Krisis air bersih di RSUP M. Djamil Padang sempat mengancam layanan medis. Bayangkan, rumah sakit rujukan utama untuk wilayah tengah Sumatera itu bisa terancam berhenti beroperasi hanya karena persoalan air. Untungnya, situasi genting ini langsung mendapat perhatian serius dari pemerintah pusat.
Merespons hal itu, Wakil Ketua Komisi VI DPR RI Andre Rosiade bersama Menteri PU Dody Hanggodo akhirnya meresmikan dimulainya pengeboran sumur bor di lokasi rumah sakit. Acara peresmian itu sendiri dihadiri oleh sejumlah tokoh penting, mulai dari Gubernur Sumbar Mahyeldi, Wali Kota Padang Fadly Amran, hingga jajaran Kementerian PU setempat. Tak ketinggalan, Direktur Medik dan Kependidikan RSUP M. Djamil, Bestari Jaka Budiman, yang saat ini menjabat Plh. Direktur Utama, juga hadir menyaksikan.
Dalam pernyataannya, Menteri Dody Hanggodo menegaskan bahwa penyediaan air bersih untuk fasilitas kesehatan adalah perintah langsung dari Presiden Prabowo Subianto. Intinya, pemerintah tidak boleh menambah beban masyarakat, apalagi di sektor vital seperti kesehatan.
“Arahan Presiden jelas, jangan sampai pemerintah justru menyulitkan masyarakat. Penyediaan air bersih, khususnya untuk rumah sakit, adalah kebutuhan dasar yang tidak bisa ditunda,” tegas Dody, Jumat lalu.
Di sisi lain, Andre Rosiade membeberkan alasan di balik pembangunan sumur bor sedalam 120 meter itu. RSUP M. Djamil, menurutnya, kerap mengalami gangguan pasokan air, terutama saat bencana melanda. Padahal, rumah sakit ini punya tanggung jawab besar, melayani pasien rujukan dari Sumbar, Bengkulu, Jambi, bahkan sebagian Sumut.

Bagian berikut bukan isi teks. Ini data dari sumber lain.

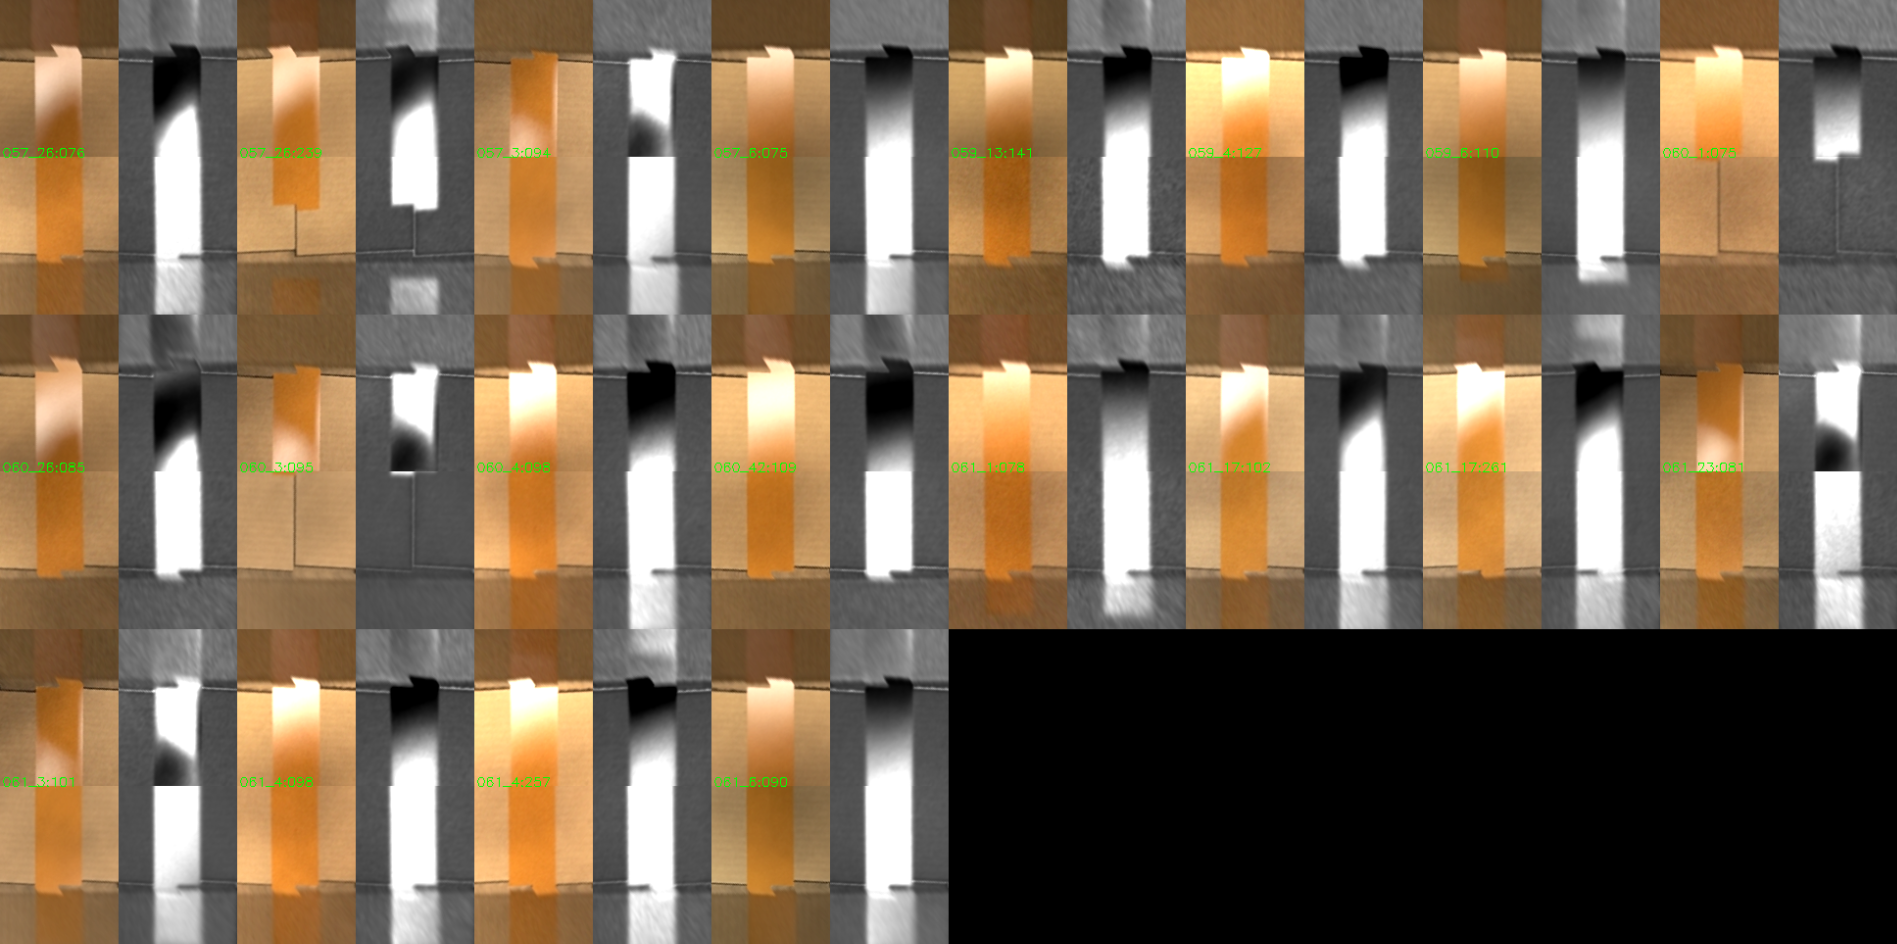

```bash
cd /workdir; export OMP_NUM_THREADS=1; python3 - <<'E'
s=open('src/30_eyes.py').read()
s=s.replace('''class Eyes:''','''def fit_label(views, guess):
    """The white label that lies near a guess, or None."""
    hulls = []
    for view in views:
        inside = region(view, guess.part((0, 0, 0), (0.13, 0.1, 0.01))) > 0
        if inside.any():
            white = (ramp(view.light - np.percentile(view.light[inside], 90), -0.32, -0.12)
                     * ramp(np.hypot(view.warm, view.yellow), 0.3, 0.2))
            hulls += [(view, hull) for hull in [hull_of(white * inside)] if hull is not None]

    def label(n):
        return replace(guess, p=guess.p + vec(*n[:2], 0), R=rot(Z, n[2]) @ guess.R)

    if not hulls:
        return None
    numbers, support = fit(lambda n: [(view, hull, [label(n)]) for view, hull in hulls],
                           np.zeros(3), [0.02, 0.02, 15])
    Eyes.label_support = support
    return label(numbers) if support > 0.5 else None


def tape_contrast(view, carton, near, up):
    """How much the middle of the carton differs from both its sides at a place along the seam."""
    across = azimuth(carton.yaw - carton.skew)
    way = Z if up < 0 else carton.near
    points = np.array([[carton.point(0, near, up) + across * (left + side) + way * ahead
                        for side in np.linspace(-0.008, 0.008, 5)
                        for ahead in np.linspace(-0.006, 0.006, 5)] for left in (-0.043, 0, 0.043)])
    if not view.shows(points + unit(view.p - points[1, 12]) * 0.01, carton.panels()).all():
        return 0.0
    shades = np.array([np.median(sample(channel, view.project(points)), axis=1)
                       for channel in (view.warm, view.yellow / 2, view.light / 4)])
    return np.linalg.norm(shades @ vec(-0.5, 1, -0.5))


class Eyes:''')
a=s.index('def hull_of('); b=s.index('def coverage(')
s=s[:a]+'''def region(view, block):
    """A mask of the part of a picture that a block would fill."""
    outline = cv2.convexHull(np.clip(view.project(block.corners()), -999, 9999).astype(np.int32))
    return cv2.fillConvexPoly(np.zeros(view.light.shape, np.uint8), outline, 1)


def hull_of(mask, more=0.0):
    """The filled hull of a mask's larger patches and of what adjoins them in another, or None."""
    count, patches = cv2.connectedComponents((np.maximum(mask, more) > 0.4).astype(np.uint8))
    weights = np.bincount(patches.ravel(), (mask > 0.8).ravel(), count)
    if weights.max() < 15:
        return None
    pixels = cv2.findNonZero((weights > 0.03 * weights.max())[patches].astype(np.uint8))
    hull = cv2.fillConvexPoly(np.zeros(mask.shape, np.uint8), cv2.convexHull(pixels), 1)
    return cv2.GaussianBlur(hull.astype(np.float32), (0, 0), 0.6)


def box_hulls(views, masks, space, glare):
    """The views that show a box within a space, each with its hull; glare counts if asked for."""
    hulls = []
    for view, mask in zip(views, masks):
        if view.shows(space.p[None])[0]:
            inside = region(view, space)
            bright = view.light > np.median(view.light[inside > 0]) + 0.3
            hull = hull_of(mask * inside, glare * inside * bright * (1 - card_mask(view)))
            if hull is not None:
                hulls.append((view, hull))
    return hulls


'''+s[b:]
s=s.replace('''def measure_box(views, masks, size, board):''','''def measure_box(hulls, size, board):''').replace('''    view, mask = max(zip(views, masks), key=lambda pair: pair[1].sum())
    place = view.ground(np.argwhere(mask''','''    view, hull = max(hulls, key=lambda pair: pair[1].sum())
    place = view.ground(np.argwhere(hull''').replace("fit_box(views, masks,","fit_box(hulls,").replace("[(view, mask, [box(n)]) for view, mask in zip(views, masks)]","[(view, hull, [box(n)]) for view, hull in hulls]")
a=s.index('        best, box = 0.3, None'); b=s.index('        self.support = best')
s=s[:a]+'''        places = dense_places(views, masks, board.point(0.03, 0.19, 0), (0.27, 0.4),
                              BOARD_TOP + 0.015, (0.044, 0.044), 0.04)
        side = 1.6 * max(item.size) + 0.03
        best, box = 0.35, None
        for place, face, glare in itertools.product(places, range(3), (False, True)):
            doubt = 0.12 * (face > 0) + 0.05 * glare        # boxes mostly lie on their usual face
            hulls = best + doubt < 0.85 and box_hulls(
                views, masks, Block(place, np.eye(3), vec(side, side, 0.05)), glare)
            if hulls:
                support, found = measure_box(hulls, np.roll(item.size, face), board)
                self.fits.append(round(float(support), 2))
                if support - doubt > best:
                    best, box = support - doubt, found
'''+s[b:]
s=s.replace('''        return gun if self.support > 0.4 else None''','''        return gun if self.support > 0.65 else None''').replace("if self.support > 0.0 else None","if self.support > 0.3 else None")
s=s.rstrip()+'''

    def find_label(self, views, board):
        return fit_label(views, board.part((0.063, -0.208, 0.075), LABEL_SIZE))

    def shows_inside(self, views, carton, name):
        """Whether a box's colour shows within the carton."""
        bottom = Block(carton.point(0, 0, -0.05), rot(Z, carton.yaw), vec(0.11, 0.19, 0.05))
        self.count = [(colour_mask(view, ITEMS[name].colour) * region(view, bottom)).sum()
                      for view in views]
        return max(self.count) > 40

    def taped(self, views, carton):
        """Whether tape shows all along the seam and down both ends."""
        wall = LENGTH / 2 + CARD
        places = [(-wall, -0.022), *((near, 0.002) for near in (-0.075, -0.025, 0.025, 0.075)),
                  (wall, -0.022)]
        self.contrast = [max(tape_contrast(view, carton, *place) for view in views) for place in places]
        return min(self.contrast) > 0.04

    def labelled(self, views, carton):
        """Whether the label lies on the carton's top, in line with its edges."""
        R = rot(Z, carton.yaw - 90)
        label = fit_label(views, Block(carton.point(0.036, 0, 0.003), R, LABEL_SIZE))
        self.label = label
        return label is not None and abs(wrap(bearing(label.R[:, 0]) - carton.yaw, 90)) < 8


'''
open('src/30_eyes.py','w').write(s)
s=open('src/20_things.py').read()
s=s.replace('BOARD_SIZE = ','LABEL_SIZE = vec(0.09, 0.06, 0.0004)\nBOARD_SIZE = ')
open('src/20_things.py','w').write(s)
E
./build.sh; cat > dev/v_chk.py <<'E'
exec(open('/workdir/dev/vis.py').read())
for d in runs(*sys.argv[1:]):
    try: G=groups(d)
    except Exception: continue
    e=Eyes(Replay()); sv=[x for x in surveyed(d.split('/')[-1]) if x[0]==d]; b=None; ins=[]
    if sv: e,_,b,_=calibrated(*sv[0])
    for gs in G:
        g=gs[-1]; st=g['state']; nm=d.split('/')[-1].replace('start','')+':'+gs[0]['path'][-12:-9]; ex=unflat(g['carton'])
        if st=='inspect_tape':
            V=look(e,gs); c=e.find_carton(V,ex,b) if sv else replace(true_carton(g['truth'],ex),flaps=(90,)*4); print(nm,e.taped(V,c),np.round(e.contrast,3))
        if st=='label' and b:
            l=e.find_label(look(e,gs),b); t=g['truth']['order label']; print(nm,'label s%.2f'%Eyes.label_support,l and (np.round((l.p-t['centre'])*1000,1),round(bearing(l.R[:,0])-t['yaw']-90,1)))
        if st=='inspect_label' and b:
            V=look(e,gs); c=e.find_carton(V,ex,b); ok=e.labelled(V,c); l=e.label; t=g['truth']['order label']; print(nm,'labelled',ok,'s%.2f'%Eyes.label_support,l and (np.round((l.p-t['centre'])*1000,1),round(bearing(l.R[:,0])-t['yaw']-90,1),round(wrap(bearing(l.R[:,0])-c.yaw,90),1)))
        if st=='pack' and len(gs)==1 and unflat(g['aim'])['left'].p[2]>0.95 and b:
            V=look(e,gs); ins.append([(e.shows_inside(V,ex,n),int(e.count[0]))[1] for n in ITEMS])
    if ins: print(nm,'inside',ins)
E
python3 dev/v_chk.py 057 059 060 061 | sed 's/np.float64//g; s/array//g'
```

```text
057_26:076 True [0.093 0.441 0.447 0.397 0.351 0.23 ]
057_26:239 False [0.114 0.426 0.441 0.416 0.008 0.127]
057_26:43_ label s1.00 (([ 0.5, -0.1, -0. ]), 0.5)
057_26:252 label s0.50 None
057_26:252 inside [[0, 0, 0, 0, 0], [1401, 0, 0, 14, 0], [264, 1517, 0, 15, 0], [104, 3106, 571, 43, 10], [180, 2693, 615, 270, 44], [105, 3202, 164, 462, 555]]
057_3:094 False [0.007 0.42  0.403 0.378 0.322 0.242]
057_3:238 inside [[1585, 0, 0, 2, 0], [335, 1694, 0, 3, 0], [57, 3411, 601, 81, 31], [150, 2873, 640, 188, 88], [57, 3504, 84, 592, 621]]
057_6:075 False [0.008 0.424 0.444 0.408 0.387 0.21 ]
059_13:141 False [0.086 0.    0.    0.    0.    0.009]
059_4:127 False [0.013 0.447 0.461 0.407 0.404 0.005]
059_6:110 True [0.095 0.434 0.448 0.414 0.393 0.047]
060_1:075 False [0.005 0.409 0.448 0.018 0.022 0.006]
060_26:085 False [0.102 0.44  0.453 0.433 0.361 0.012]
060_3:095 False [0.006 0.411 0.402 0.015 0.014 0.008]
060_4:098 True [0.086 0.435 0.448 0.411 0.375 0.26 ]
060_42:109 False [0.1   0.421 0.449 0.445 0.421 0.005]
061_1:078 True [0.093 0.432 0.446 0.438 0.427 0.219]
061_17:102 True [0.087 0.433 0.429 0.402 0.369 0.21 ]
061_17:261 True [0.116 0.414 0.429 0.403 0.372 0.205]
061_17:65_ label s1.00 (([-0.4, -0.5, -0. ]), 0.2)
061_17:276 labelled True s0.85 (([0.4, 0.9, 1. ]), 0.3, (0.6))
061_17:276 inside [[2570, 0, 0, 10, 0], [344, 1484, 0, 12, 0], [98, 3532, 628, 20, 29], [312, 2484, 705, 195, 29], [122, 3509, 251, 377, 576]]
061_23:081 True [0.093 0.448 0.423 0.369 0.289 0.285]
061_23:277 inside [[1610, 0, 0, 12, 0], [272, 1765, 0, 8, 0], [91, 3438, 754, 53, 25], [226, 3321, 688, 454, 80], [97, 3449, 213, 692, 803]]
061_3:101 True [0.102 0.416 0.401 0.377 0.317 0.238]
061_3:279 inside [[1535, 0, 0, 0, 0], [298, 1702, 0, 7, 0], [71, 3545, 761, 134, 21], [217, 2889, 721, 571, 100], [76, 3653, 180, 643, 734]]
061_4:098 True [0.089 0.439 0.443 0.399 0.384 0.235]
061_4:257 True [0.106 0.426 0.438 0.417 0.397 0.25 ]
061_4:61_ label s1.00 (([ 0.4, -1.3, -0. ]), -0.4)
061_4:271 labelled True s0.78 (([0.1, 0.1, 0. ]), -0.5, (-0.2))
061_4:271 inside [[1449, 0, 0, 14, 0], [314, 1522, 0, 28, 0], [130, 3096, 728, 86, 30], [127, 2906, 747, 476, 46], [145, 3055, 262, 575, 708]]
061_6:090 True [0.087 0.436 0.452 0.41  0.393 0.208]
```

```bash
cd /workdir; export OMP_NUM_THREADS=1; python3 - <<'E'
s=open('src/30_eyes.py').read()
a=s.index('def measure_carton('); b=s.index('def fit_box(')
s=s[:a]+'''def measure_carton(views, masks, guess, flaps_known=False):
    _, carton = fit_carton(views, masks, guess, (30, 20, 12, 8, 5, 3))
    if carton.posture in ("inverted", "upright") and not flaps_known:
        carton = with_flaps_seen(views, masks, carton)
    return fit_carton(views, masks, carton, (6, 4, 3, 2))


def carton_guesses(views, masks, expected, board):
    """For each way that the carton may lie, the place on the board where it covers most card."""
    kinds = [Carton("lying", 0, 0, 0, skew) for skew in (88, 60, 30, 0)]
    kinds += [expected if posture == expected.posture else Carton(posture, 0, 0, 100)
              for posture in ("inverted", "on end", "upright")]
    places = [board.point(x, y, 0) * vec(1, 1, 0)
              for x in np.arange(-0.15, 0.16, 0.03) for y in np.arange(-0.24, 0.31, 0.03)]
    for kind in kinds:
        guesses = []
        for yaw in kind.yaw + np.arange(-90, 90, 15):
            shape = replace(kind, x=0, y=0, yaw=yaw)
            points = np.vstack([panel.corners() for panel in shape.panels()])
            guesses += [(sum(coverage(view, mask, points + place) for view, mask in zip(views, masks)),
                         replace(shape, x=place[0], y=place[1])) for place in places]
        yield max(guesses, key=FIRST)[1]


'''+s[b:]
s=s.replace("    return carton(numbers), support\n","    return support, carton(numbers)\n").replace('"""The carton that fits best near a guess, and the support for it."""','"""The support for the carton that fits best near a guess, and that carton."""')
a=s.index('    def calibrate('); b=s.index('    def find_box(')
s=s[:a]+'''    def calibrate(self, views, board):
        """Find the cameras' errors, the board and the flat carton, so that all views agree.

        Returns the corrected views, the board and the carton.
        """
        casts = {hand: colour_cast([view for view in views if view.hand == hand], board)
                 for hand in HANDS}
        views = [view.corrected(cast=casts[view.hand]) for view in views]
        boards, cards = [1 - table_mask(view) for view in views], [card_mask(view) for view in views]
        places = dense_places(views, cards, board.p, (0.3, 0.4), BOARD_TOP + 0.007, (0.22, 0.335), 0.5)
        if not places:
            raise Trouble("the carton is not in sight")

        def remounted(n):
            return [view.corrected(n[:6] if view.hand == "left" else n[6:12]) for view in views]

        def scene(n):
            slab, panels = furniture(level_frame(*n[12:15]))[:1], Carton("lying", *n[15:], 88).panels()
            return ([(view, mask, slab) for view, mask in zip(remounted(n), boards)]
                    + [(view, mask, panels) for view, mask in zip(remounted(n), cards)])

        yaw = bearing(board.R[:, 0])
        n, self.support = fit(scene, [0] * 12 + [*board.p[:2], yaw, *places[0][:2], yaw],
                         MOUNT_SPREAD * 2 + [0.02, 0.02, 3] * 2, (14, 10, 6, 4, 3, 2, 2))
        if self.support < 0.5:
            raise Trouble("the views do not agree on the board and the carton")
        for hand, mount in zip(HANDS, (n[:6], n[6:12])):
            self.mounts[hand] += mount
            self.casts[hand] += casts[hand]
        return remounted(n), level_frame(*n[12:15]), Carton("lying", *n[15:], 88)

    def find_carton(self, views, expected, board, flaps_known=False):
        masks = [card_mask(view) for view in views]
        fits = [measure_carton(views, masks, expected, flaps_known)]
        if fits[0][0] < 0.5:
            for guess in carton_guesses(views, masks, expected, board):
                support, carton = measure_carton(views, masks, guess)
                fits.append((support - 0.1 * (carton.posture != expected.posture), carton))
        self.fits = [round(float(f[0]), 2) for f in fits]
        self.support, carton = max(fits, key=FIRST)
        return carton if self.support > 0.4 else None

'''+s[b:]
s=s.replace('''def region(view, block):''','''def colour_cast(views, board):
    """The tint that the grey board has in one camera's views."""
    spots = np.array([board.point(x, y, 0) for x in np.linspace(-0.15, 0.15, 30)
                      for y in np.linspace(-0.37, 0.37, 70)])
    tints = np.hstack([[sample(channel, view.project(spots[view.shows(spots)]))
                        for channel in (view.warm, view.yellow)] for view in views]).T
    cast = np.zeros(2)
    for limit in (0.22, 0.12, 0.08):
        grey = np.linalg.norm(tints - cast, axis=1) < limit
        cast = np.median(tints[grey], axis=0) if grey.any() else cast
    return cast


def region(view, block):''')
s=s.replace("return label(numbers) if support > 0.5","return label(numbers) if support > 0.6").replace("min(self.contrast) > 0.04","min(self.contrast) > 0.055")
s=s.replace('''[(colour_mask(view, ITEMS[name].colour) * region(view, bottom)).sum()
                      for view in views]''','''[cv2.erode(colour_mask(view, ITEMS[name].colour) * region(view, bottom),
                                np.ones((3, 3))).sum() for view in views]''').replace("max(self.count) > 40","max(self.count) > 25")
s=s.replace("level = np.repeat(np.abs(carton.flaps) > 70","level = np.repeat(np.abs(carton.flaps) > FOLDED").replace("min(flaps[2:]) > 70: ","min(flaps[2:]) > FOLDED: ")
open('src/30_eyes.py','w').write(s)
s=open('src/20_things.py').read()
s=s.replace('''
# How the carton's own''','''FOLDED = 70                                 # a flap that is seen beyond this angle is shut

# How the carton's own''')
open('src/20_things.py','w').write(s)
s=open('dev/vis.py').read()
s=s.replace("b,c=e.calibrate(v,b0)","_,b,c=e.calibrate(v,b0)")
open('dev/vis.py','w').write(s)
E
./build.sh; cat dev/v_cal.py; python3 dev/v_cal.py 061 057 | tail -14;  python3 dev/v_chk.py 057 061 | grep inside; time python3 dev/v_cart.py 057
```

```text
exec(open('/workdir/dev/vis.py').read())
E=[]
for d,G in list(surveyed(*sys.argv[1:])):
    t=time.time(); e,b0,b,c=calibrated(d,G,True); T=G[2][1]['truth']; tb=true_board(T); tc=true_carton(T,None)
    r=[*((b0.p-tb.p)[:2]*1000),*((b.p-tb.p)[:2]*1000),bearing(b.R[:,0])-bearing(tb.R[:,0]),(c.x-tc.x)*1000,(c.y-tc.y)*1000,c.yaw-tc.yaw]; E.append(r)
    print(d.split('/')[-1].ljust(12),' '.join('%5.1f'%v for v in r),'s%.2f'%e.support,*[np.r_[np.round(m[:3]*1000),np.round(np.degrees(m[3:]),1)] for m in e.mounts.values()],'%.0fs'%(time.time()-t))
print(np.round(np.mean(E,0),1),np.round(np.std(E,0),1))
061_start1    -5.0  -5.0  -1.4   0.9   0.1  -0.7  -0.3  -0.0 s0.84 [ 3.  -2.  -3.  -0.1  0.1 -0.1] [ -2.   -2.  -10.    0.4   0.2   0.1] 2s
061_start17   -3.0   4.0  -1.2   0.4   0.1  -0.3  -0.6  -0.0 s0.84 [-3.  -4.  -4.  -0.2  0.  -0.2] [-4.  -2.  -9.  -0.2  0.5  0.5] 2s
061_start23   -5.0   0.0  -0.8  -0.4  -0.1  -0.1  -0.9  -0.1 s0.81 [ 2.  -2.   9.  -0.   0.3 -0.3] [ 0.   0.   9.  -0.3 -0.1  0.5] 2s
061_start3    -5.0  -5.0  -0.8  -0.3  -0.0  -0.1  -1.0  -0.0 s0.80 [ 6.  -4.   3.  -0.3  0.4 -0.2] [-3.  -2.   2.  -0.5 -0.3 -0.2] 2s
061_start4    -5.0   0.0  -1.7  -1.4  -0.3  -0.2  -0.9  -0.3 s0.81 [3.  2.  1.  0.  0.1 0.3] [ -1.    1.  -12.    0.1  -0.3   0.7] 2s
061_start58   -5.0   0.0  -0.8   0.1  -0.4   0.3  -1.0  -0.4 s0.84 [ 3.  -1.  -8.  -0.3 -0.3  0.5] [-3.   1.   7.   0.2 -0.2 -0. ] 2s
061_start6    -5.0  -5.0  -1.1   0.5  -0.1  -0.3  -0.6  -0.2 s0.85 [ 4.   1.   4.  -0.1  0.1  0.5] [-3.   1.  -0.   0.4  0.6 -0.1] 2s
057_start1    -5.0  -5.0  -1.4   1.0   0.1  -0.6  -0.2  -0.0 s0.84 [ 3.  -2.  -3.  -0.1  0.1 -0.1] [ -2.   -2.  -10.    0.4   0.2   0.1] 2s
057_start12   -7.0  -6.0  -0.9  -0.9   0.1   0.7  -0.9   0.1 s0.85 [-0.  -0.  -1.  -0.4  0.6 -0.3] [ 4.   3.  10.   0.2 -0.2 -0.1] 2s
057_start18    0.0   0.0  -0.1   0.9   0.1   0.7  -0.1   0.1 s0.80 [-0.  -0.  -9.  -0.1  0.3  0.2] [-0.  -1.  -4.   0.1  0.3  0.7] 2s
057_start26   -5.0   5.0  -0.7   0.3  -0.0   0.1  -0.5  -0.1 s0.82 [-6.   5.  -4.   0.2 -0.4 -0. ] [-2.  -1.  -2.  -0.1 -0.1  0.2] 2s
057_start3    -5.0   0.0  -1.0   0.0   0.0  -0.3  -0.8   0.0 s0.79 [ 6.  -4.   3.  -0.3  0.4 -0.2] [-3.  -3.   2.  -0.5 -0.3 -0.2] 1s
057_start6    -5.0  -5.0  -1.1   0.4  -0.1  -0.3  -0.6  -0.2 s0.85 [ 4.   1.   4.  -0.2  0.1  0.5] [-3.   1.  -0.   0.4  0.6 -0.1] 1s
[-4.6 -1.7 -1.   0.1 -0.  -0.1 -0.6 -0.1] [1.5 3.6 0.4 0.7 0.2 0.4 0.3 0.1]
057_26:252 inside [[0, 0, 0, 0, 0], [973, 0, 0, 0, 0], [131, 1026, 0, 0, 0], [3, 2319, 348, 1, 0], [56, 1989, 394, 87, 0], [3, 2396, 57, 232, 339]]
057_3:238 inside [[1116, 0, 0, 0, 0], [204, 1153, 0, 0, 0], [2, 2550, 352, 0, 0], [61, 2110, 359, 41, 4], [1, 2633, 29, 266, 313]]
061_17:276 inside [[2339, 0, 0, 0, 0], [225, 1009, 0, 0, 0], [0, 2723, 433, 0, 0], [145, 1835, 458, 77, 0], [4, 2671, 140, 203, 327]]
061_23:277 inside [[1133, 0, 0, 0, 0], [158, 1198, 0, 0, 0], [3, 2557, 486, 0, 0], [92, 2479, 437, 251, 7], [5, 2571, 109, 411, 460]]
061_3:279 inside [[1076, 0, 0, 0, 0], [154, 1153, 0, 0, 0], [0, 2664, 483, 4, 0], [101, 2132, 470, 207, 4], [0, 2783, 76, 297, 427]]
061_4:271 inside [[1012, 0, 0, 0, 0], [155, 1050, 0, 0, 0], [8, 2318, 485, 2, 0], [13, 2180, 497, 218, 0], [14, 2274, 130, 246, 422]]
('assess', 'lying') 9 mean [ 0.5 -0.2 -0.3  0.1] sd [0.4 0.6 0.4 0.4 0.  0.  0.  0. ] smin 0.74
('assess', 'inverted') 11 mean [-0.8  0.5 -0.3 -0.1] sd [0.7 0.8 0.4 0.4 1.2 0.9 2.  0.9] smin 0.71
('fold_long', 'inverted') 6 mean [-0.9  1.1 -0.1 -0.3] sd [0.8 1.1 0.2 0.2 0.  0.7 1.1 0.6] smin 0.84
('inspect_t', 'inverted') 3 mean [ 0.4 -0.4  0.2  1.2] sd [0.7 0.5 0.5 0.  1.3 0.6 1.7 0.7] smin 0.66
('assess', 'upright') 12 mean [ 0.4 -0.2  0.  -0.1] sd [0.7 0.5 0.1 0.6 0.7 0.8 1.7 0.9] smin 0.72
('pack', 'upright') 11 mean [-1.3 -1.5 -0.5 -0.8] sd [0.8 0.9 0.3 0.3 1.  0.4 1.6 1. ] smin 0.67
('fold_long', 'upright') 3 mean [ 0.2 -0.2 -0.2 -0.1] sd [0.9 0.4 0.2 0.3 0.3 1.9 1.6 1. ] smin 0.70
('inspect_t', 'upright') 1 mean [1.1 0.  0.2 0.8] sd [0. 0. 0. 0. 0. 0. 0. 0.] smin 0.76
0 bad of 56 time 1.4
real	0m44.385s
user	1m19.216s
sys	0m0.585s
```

“RSUP M Djamil menangani lebih dari 20 operasi besar setiap hari. Kalau air terganggu, layanan medis bisa terancam. Karena itu, hari ini Pak Menteri mengakomodasi permintaan rumah sakit dengan membangun sumur bor sebagai sumber air cadangan,” papar Andre.
Nah, sumur bor ini rupanya bukan satu-satunya solusi. Andre menyebut Kementerian PU juga akan menyiapkan pendukung lain, seperti tangki reservoir, sistem pompa, hingga pembangkit listrik tenaga surya. Tujuannya satu: memastikan pasokan air tetap jalan meski dalam kondisi darurat sekalipun.
Lebih jauh, politikus Gerindra ini juga menyinggung komitmen Presiden Prabowo untuk membangun kembali Sumatera Barat. Anggaran yang disiapkan tidak main-main, mencapai Rp 18,9 triliun melalui Kementerian PU.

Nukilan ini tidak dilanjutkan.